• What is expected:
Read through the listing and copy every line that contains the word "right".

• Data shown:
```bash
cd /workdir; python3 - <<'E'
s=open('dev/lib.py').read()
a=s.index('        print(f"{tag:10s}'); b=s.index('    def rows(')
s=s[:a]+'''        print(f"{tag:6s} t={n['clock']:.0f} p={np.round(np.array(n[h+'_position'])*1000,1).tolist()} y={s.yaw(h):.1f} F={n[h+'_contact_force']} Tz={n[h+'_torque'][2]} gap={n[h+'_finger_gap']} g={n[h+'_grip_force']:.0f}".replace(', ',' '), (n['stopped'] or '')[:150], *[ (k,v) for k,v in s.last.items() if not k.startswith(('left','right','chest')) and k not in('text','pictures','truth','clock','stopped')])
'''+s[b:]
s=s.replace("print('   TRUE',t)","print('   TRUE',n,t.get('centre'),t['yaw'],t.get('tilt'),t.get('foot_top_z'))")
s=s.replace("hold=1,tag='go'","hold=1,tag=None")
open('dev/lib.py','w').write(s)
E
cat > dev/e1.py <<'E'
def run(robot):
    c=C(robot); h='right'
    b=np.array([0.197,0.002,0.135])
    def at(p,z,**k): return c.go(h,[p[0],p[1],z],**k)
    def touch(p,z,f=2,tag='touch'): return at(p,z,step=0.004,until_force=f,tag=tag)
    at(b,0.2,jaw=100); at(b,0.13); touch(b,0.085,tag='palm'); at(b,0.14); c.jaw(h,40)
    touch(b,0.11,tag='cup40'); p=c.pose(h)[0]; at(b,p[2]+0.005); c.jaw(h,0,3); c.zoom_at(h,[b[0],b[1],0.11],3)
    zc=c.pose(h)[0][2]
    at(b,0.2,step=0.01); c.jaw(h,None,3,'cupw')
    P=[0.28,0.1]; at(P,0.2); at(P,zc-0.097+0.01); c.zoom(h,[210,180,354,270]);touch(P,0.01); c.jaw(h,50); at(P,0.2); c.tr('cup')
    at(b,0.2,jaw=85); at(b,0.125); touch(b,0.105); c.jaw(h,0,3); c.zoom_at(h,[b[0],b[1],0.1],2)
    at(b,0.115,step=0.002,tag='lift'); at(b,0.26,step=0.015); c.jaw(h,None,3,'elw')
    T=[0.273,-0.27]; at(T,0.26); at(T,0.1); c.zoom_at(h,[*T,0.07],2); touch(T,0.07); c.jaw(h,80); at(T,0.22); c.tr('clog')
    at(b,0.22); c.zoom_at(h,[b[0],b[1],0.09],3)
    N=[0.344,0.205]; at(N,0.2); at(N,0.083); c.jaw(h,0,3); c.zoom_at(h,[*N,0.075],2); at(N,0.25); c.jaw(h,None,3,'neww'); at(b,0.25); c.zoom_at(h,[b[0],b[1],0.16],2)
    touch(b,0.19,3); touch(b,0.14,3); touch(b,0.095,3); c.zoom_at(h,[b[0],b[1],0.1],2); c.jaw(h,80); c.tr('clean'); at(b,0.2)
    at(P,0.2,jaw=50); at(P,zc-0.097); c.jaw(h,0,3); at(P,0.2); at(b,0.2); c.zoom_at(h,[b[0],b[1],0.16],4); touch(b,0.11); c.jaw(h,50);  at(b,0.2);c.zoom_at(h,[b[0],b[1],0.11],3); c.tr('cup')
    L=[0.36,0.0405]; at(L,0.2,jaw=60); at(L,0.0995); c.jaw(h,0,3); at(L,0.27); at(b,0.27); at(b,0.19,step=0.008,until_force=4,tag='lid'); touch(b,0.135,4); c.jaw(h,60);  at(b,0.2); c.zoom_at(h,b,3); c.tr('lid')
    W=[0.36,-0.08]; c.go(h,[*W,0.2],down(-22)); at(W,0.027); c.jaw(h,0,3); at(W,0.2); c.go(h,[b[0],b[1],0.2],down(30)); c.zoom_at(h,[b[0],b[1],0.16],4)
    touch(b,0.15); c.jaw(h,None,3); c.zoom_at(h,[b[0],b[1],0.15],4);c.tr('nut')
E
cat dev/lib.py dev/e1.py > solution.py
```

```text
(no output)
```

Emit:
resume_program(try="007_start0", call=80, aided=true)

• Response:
s=s[:a]+'''        print(f"{tag:6s} t={n['clock']:.0f} p={np.round(np.array(n[h+'_position'])*1000,1).tolist()} y={s.yaw(h):.1f} F={n[h+'_contact_force']} Tz={n[h+'_torque'][2]} gap={n[h+'_finger_gap']} g={n[h+'_grip_force']:.0f}".replace(', ',' '), (n['stopped'] or '')[:150], *[ (k,v) for k,v in s.last.items() if not k.startswith(('left','right','chest')) and k not in('text','pictures','truth','clock','stopped')])
    c=C(robot); h='right'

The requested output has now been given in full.